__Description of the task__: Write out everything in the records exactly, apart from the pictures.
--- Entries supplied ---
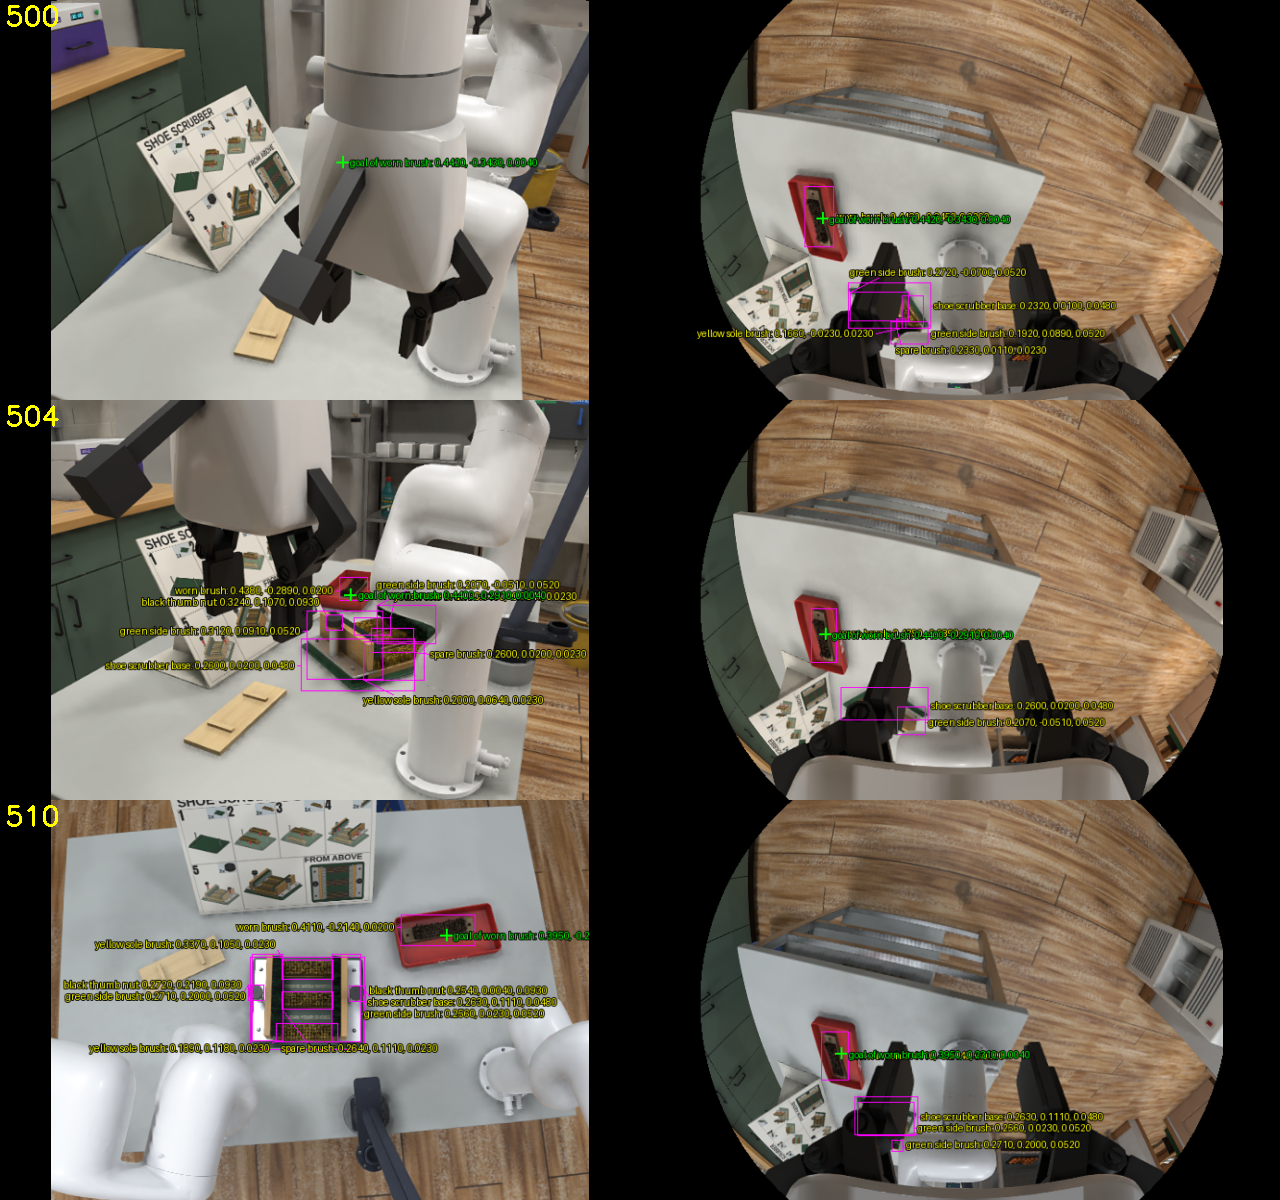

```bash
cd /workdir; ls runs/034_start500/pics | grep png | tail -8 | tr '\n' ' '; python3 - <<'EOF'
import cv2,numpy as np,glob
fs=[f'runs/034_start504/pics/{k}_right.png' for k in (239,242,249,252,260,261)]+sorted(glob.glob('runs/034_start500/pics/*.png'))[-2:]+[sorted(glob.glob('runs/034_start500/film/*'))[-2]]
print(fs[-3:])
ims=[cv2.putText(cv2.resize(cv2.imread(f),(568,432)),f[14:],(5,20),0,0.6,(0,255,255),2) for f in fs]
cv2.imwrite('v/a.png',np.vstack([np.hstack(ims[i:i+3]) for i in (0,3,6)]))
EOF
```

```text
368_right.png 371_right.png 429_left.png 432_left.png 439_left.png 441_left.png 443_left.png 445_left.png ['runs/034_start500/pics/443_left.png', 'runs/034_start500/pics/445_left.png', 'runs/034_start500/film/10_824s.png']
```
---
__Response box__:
```bash
cd /workdir; ls runs/034_start500/pics | grep png | tail -8 | tr '\n' ' '; python3 - <<'EOF'
import cv2,numpy as np,glob
fs=[f'runs/034_start504/pics/{k}_right.png' for k in (239,242,249,252,260,261)]+sorted(glob.glob('runs/034_start500/pics/*.png'))[-2:]+[sorted(glob.glob('runs/034_start500/film/*'))[-2]]
print(fs[-3:])
ims=[cv2.putText(cv2.resize(cv2.imread(f),(568,432)),f[14:],(5,20),0,0.6,(0,255,255),2) for f in fs]
cv2.imwrite('v/a.png',np.vstack([np.hstack(ims[i:i+3]) for i in (0,3,6)]))
EOF
```

```text
368_right.png 371_right.png 429_left.png 432_left.png 439_left.png 441_left.png 443_left.png 445_left.png ['runs/034_start500/pics/443_left.png', 'runs/034_start500/pics/445_left.png', 'runs/034_start500/film/10_824s.png']
```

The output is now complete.